Baby’s First Office Hour

The voice I’ve heard the most lately is that of my GPS. I got tired of the  Australian guy who kept blurting out random things as though he had Tourette Syndrome or something. And sometimes he lied: “Traffic ahead” when there wasn’t, or “Turn left here” when I would have ended up in a ditch.  He kept calling freeway exits “slip roads” instead of “off-ramps.” I fired him in favor of a blunt, fickle American woman who seems to disagree with him about everything, from terminology to proper routes. “Stay in the left lane and take the right exit in one mile,” she told me this morning. “Stay in the left lane and take the right exit in point-six miles,” she said twenty seconds later. Shortly after, she sharply commanded me to stay in the right lane and take the left exit in 600 feet. This is problematic when you’re going 70 in heavy traffic.

I’m in a motel in Mountain View. I see no mountains. Nonetheless, I’ll be in a hotel in Mountain View for three days a week till the end of June. As I left my house this morning, I heard myself say, “I hate my life.” I particularly hate leaving my baby, all the harder when we’re counting down till when they move back to their house later this month. Waaaah.

I’m finishing the microwaved leftovers of the delicious mac and cheese casserole that Jason made last night. Now I’m going to eat peanut M&Ms because I’m feeling sorry for myself that the man at the reception desk didn’t challenge that I qualify for the senior citizen rate.

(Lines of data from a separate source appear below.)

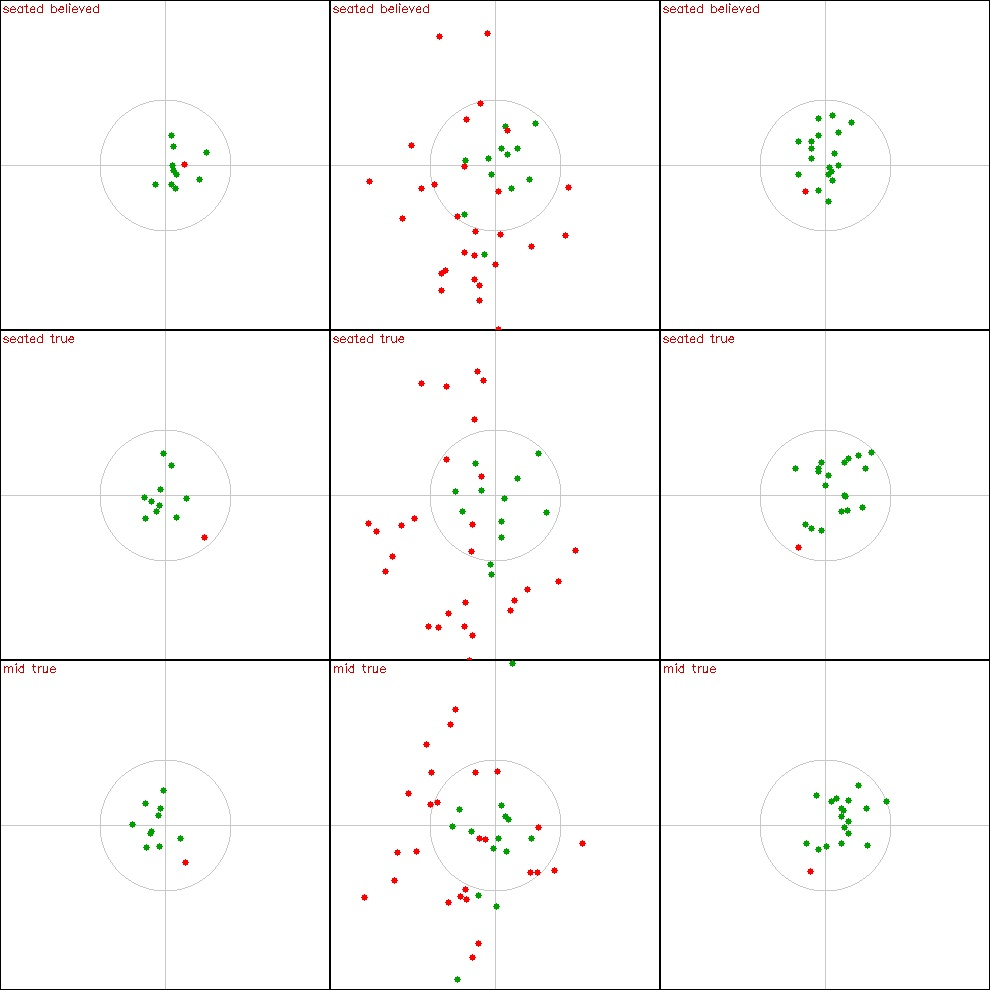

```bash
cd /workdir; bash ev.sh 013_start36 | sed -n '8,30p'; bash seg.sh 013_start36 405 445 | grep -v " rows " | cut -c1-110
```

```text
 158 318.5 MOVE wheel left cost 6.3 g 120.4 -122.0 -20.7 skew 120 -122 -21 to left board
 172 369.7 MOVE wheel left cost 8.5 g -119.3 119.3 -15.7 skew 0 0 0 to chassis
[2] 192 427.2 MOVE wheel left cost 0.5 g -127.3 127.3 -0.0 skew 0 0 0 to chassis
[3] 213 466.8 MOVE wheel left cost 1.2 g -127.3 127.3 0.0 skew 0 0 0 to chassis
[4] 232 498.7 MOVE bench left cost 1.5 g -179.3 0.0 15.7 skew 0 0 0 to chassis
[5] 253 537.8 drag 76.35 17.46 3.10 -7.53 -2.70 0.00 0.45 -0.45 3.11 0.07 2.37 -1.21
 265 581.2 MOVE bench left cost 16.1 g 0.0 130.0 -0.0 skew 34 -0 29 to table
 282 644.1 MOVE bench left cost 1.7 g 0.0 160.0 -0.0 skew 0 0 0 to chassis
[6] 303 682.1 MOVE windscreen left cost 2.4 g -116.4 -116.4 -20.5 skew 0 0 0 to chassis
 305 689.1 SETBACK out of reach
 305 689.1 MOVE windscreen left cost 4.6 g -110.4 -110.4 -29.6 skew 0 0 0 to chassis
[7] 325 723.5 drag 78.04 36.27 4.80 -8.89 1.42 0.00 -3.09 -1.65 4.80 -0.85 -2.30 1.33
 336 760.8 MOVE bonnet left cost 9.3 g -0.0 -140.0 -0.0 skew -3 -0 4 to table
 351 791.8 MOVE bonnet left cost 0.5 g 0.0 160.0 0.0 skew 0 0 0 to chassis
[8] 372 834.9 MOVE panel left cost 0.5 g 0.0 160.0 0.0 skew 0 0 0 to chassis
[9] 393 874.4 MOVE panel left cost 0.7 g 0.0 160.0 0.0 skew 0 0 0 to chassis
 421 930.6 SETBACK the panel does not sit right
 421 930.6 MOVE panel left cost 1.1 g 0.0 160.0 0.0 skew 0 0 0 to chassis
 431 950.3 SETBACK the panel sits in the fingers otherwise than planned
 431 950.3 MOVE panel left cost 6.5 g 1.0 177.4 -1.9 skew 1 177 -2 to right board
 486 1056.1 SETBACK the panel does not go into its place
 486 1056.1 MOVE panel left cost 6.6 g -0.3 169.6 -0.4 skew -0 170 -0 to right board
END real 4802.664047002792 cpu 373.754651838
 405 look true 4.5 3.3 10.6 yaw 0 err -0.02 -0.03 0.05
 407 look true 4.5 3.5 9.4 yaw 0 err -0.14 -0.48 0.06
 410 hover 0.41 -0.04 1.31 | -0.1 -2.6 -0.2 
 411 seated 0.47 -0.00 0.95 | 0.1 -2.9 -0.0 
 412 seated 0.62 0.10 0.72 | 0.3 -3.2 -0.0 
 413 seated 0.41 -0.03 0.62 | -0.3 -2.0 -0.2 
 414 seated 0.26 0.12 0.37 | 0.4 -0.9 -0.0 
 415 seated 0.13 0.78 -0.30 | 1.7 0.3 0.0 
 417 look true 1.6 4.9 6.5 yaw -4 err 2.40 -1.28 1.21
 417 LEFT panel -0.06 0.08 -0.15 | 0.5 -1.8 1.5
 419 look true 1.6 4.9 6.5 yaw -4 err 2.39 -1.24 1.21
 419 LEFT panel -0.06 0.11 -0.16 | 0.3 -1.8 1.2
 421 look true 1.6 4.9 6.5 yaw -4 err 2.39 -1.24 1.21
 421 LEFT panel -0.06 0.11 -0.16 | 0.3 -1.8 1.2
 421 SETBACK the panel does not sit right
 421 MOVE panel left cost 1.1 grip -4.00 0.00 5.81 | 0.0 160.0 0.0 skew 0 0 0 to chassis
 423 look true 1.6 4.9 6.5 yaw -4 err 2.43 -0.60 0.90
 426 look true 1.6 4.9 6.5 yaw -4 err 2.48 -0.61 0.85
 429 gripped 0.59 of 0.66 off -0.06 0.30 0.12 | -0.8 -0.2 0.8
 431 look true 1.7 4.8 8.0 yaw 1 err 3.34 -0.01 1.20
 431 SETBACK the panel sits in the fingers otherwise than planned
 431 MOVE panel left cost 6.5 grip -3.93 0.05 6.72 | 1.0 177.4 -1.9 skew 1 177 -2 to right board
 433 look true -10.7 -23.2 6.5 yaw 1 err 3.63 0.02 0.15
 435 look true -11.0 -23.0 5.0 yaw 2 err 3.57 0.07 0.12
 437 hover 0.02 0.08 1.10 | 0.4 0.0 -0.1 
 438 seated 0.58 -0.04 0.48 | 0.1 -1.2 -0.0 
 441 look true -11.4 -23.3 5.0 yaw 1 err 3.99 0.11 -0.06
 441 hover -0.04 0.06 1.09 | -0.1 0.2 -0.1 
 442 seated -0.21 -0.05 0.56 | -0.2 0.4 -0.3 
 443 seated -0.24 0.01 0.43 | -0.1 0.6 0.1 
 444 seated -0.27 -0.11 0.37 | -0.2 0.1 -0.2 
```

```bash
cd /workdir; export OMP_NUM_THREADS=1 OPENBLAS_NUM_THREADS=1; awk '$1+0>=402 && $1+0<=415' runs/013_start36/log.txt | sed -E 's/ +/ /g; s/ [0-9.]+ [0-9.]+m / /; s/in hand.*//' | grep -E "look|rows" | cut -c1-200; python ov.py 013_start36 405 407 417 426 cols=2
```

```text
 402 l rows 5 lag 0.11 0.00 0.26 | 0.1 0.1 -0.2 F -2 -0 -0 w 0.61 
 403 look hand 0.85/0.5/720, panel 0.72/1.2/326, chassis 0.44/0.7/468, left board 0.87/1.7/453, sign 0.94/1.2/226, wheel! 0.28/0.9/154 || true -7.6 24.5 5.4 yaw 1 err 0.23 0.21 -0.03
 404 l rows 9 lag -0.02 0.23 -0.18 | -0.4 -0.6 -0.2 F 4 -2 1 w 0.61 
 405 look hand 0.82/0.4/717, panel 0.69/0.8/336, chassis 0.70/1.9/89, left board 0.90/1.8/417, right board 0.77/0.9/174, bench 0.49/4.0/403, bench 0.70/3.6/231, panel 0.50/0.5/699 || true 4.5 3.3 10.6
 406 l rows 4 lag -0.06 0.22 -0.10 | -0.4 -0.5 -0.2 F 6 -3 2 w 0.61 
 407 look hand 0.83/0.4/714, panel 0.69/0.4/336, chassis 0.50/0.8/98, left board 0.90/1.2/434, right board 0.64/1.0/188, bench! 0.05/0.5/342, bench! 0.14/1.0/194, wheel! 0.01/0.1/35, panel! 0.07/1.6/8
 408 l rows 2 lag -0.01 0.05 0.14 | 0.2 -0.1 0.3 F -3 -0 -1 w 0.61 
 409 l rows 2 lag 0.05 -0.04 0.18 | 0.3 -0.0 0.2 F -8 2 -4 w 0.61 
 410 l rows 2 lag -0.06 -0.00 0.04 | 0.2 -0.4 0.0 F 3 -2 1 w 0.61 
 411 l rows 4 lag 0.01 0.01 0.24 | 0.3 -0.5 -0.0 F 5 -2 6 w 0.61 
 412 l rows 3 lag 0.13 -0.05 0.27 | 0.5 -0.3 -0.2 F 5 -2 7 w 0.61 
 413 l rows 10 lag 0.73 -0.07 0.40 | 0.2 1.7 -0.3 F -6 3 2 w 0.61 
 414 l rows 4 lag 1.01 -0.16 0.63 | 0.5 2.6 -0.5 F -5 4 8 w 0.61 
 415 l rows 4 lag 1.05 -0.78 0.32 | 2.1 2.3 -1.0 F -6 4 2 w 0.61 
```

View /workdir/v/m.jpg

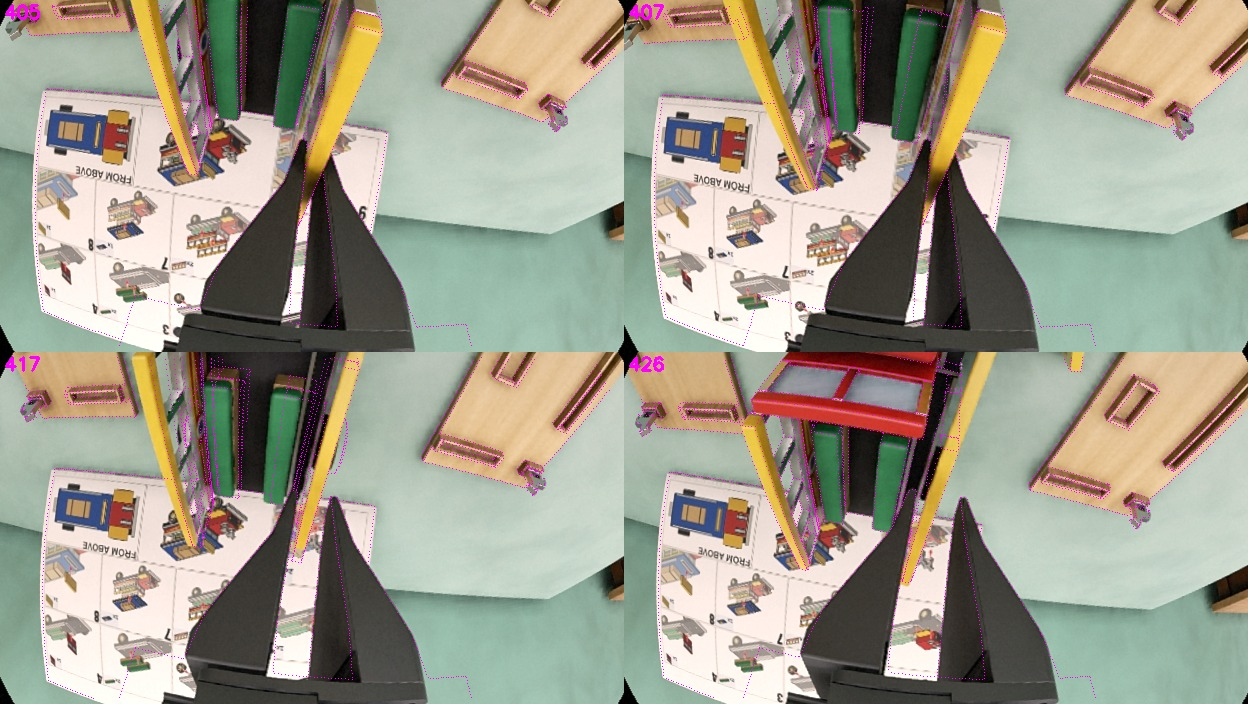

I asked the assistant to the dean of the Language Arts Department at Foothill College if he knew of any good, cheap motels in the area. This handsome young man just stared at me, appalled. As I tried to recover from the resulting helpless laughter he chastised, “I hardly know you.”

Yesterday was my first day of my new Advanced Grammar class at Foothill. To introduce myself, I like to play a guessing game on the first day. I clumped my thirty-five students into smaller groups and asked them which of the following was a lie: I won a national Irish dance championship, I worked in South Africa, I used to produce radio documentaries, I’ve gone skydiving, and I got my undergraduate degree in photography. Only one group picked the right answer. Several doubted I’d ever could have worked in radio. When I asked why not, one said, “Because you have such a strong accent.”

Do you know how many people 35 people is? A shiteload when they’re all listening to you and anticipating wisdom and knowledge and probably a little entertainment. I have my first office hour tomorrow morning. Tomorrow I’m likely to write a tragic tale called, The Loneliest Office Hour Ever.

It is a very strange thing to be called “Professor Allison” so I told my students they can call me by my first name. (Josephina.) My students are from Ethiopia, Brazil, Hong Kong, Taiwan, Guinea, Mexico, Moldova, China, Sweden, Iran, Turkey, Japan and Azerbaijan. I think  that’s all.

I gave Emmy her first tattoo to surprise her parents.

One comment

  1. Dear Josephina,

    “I asked the assistant to the dean of the Language Arts Department at Foothill College if he knew of any good, cheap motels in the area. This handsome young man just stared at me, appalled. As I tried to recover from the resulting helpless laughter he chastised, “I hardly know you.””
    This pleases me to no end.

    Ask your Moldovan student if they’re happy. No, wait, don’t. Remind me to read you that book I recently finished reading.

    I have nothing else to say, but if there’s anything you’d like to know about ornamental plants, do ask.